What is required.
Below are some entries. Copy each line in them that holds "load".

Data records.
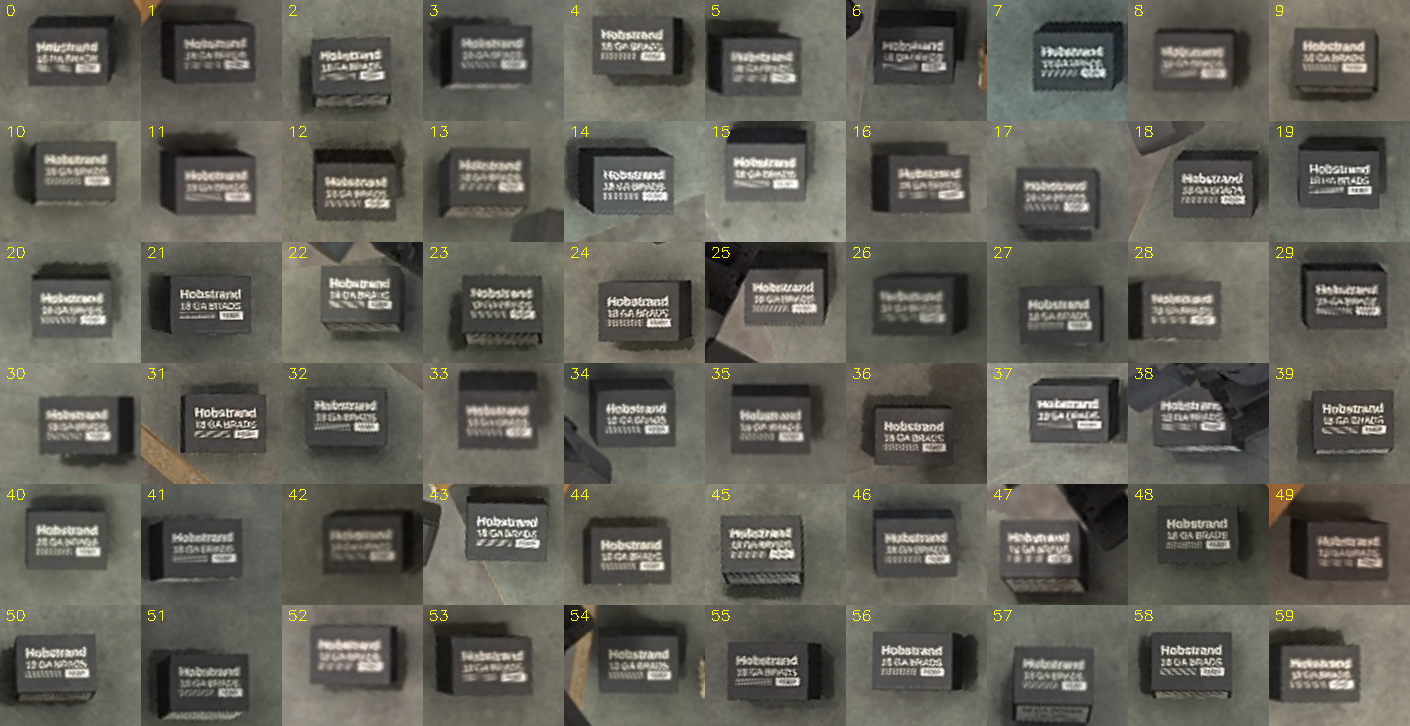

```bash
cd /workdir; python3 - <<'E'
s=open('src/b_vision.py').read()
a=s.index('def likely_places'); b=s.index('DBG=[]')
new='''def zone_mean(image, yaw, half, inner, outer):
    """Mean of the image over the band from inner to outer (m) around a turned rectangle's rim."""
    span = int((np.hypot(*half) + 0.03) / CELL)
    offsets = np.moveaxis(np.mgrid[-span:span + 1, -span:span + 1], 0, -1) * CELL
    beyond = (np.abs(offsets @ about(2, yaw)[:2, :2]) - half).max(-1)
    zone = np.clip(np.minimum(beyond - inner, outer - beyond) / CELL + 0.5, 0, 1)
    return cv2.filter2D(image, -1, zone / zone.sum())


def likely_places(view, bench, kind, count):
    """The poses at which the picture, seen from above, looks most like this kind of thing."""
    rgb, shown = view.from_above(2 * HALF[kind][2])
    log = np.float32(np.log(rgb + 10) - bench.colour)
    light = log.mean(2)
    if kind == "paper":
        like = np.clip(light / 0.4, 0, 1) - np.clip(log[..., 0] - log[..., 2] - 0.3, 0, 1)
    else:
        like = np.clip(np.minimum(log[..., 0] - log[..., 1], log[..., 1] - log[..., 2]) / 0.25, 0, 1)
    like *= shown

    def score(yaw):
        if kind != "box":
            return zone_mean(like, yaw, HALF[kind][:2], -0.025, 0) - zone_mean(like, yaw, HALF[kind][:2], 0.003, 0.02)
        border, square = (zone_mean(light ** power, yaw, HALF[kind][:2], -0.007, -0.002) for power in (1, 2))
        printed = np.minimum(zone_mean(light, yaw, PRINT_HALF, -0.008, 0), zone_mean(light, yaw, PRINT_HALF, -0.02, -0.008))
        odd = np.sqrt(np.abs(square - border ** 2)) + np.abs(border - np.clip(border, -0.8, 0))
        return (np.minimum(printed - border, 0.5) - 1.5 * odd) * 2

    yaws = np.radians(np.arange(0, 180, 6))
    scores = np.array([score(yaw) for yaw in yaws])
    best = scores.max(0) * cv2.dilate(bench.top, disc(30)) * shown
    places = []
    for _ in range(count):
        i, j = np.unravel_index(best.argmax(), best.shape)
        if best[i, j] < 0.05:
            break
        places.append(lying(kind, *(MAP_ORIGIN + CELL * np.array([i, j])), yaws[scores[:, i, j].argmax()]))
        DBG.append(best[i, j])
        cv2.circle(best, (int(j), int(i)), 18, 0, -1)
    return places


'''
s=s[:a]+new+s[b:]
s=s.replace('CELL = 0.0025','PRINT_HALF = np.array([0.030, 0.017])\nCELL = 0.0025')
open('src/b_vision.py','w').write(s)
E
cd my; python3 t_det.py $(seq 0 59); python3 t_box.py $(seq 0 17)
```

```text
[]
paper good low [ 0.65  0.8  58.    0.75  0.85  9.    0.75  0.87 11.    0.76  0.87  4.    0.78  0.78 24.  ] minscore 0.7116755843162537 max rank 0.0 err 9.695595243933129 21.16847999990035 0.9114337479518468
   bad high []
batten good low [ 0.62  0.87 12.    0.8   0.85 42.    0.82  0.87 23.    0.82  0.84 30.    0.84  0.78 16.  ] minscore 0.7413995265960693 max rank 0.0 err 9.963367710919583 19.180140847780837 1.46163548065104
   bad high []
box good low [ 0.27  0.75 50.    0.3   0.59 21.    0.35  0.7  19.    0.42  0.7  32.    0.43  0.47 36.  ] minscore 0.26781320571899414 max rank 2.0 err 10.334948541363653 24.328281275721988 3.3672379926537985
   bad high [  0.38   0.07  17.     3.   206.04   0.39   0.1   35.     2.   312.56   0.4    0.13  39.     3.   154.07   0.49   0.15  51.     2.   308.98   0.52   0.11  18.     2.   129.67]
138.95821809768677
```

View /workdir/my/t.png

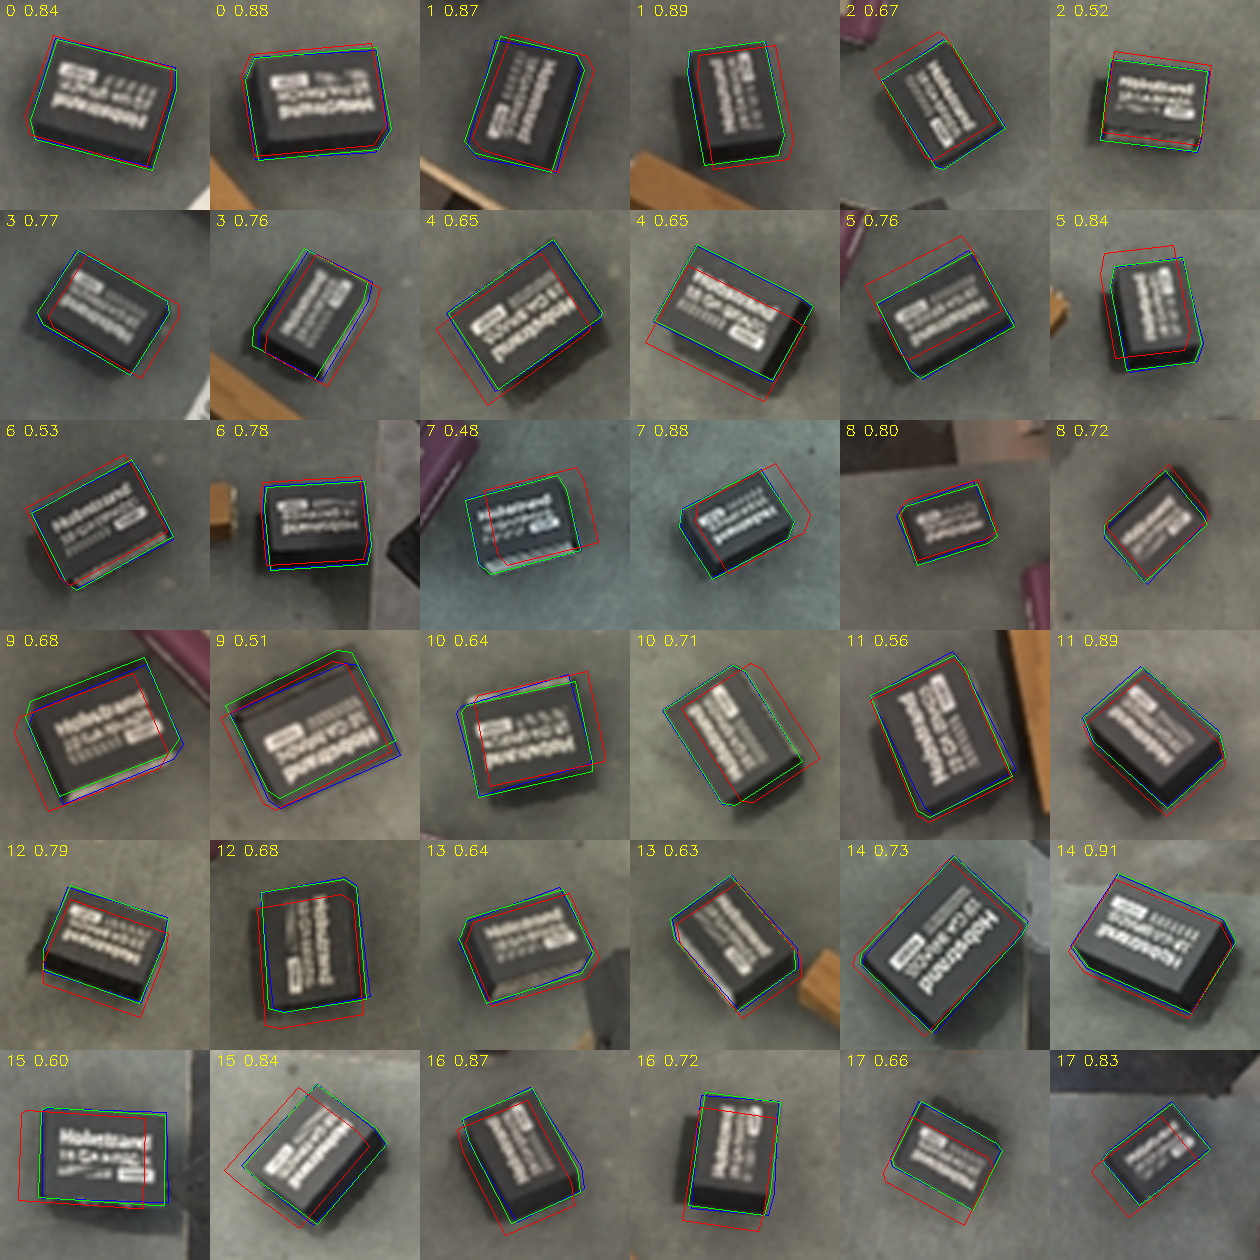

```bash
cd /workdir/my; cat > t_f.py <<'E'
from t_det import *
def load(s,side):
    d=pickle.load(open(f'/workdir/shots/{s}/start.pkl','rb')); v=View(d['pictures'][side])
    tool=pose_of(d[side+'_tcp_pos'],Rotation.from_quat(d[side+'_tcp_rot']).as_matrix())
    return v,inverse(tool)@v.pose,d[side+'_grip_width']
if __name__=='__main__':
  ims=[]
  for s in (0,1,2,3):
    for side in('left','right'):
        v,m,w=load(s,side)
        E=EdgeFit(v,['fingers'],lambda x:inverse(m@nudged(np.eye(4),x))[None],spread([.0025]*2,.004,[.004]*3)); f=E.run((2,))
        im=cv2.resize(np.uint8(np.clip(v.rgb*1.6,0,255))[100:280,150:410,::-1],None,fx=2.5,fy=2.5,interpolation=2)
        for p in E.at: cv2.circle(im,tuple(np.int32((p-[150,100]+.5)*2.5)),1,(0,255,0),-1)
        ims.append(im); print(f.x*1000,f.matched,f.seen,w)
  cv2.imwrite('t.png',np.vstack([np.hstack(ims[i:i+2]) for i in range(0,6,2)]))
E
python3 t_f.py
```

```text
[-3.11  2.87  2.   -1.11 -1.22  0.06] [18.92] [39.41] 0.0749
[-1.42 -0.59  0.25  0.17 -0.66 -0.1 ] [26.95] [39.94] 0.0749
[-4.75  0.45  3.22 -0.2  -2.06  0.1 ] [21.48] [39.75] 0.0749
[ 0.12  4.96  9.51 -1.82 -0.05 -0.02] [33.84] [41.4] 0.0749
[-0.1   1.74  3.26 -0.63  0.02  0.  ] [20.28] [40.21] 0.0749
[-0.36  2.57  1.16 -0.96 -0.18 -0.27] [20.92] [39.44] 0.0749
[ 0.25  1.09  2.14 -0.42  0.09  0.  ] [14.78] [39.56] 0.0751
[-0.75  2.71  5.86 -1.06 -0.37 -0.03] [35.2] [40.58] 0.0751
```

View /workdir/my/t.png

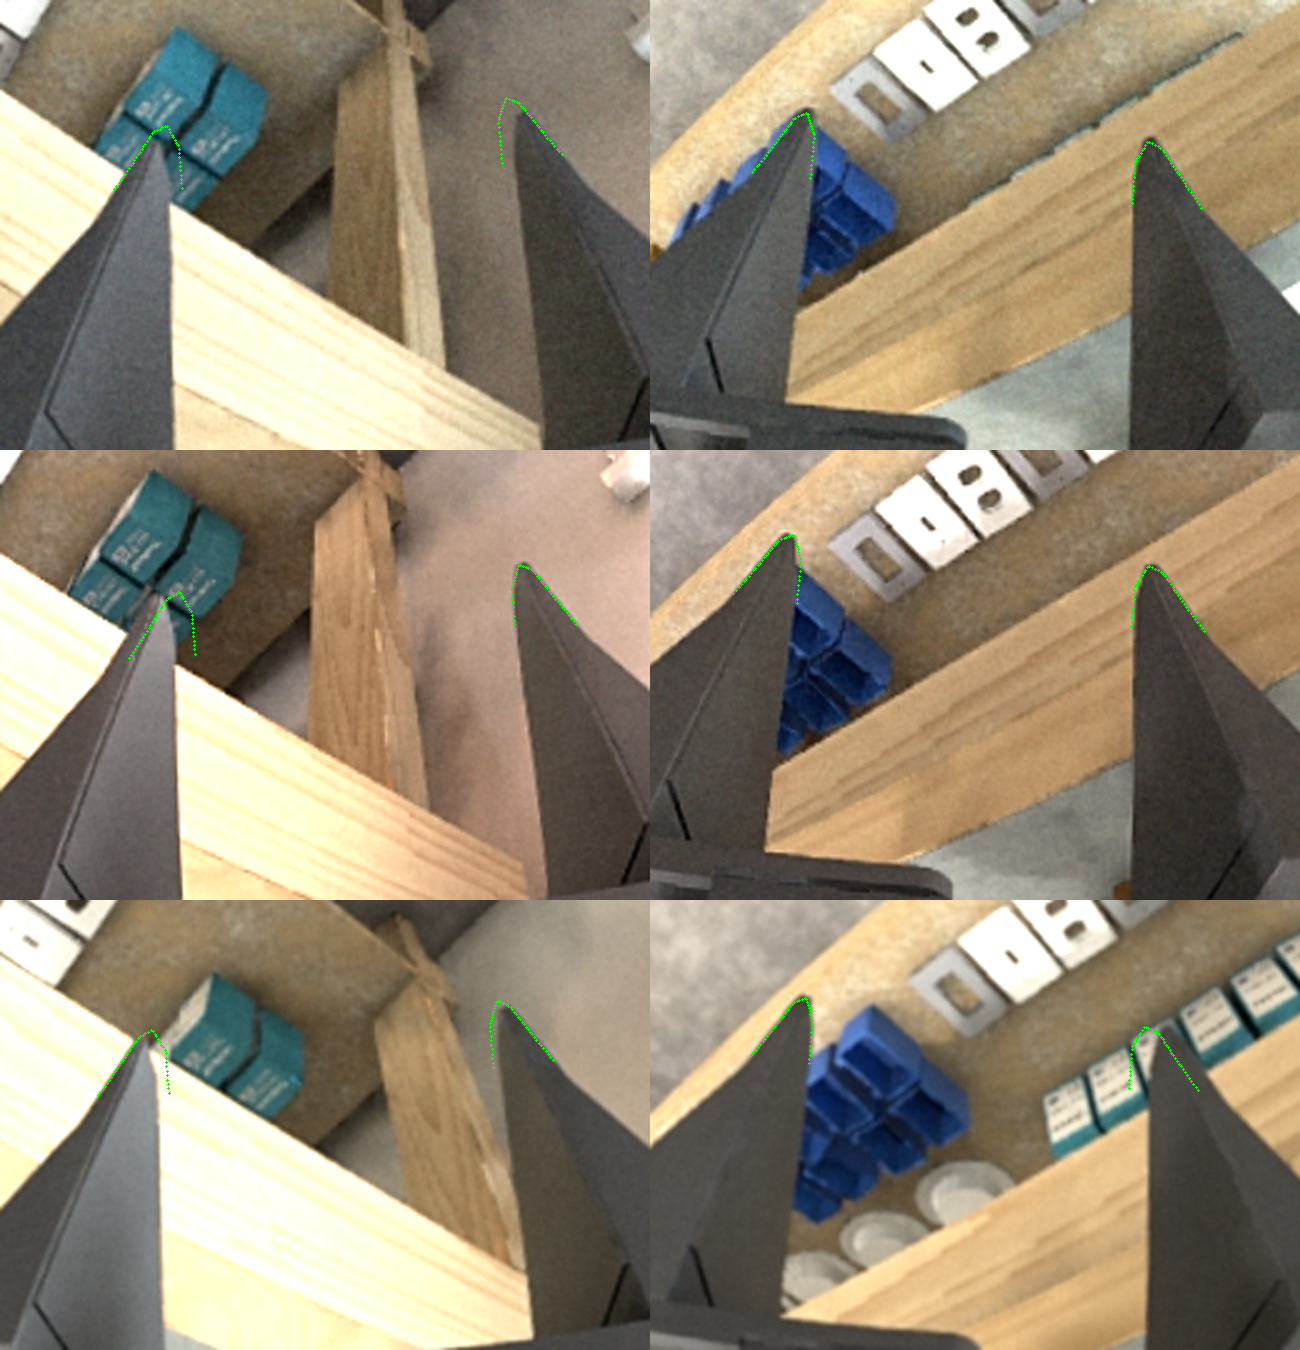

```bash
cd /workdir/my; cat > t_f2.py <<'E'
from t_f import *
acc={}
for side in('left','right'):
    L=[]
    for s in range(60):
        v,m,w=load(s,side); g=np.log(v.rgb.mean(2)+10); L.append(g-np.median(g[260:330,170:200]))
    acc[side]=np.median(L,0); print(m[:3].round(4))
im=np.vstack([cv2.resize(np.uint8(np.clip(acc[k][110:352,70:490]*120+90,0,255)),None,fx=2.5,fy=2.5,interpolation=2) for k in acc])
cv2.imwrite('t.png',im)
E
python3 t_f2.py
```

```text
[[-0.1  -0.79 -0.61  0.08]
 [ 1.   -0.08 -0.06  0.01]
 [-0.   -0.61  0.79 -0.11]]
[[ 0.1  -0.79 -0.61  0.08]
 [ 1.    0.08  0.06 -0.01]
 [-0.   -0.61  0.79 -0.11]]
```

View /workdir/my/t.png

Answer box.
def load(s,side):
    d=pickle.load(open(f'/workdir/shots/{s}/start.pkl','rb')); v=View(d['pictures'][side])
        v,m,w=load(s,side)
        v,m,w=load(s,side); g=np.log(v.rgb.mean(2)+10); L.append(g-np.median(g[260:330,170:200]))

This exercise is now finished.